The Smell of Molten Projects in the Morning

Ed Nisley's Blog: Shop notes, electronics, firmware, machinery, 3D printing, laser cuttery, and curiosities. Contents: 100% human thinking, 0% AI slop.

Tag: Improvements

Making the world a better place, one piece at a time

  • Third Eye Hardshell Mirror Repair

    Alas, the mirror I installed this spring didn’t survive our bicycling vacation; it succumbed to the second of three stuff-all-the-bikes-in-a-truck schleps arranged by the tour organizers. Being that sort of bear, I had a spare mirror, duct-taped it in place, lashed it down with some cable ties, and we completed the mission.

    So.

    Back to the Basement Laboratory Plastic Repair Wing.

    The strut broke just behind the ball at the mirror, which implies the mirror plate got stuffed against something, rather bending the strut. The ball joint still worked, so I maneuvered the stub perpendicular to the mirror.

    Drilling the strut
    Drilling the strut

    Normally I’d try to re-glue the joint as-is to get the best fit, but past experience shows that if it breaks once, it’ll break there again. I wanted to put some reinforcement into the strut, not just depend on a solvent glue joint. Some rummaging in the brass tubing stock produced a 1/16-inch diameter aluminum (!) tube about 18 mm long: just what’s needed.

    So I filed the deformed plastic flat & perpendicular to the stubs, mounted the strut in the 3-jaw chuck on the Sherline’s table, lined the spindle up with the axis, and poked a 1/16-inch hole into the strut. The alignment looks decidedly off in the picture, but it’s actually spot on: what you’re seeing is some swarf clinging to the far edge. Honest!

    Then I grabbed the mirror plate in the 3-jaw, lined up on the stub, and drilled maybe 4 mm down, which was roughly to the middle of the ball. The tubing was a firm push-fit in the hole and I hope it won’t over-stress the plastic into cracking.

    Gluing the mirror strut
    Gluing the mirror strut

    Run the spindle up, remove the drill, grab the strut in the chuck (actually, I had to swap in the larger chuck first), dab some Plastruct solvent glue on both ends, align the strut with the stub (they’re actually square in that section), run the spindle down to ram the tubing into the strut, then a bit more to apply pressure to the joint. I made the total hole depth about 2 mm longer than the tubing, so as to avoid the embarrassment of having the ends not quite meet in the middle.

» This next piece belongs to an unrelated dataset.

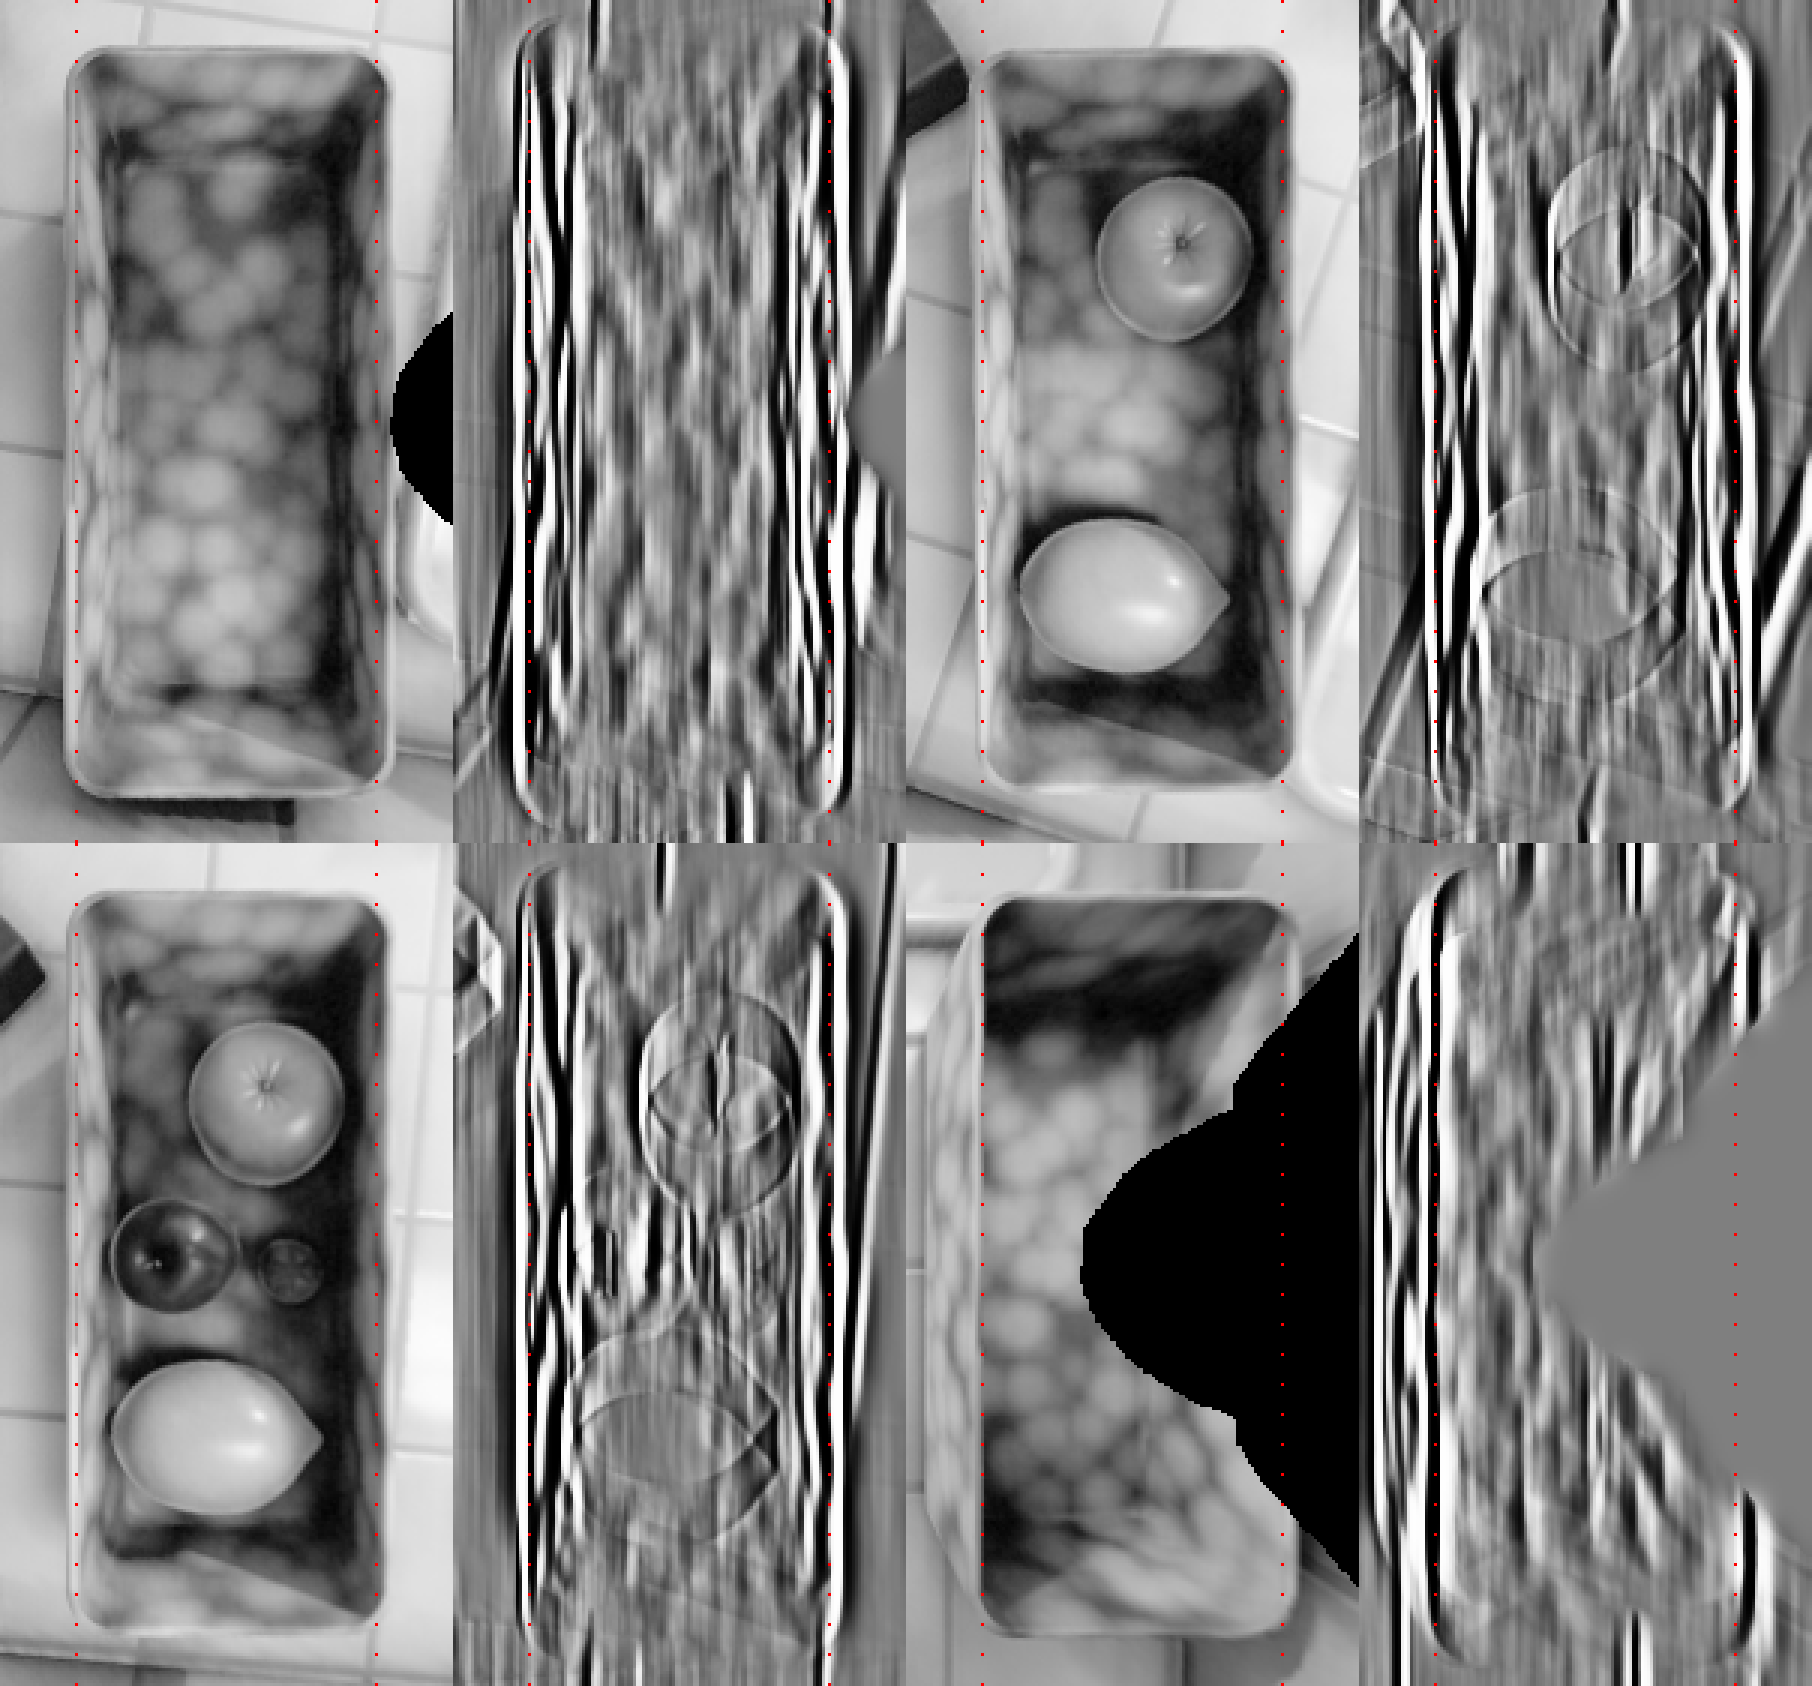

    No CNC; pure manual Joggy Thing action.

    Let it cure overnight.

    It’s now back on Mary’s helmet, with a pair of black cable ties ensuring that it won’t pop off, and seems to be working fine. I’m sure the ball joint will fail later this year, although that won’t be due to this repair.

    Mirror on helmet again
    Mirror on helmet again

  • Improved Tour Easy Chain Tensioner

    A discussion on that post reminded me of this old project: replacing the chain pulleys in the midships chain tensioner on my Tour Easy recumbent.

    The problem is that the original pulleys used steel bearings in a plastic race, for reasons that I cannot fathom. They last for a few thousand miles, then get very wobbly and noisy. The solution, as nearly as I can tell, is to replace them with pulleys using cartridge bearings.

    This is what one looks like after four years slung below my bike. Surprisingly, the bearings still feel just fine, even though they’re not really sealed against the weather.

    Tour Easy - Cartridge Bearing Chain Tensioner
    Tour Easy – Cartridge Bearing Chain Tensioner

    Gotcha: the OEM pulleys are not the same OD / number of teeth as pulleys found in rear derailleurs.

    Soooo, after a bit of Quality Shop Time, I had these…

    Tour Easy Replacement Idler Pulley
    Tour Easy Replacement Idler Pulley

    This is where you really want an additive machining process, as I turned most of a big slab of aluminum into swarf while extracting each pulley.

    The first step is to drill holes around the perimeter where the chain rollers will fit, plus drill out as much of the center bore as possible. Then mill down to the finished thickness across the roller holes and helix-mill the bore to size.

    Side 1
    Side 1

    Flip it over and mill the other side to the proper thickness.

    Run it through the bandsaw to chop off all the material beyond the outer diameter.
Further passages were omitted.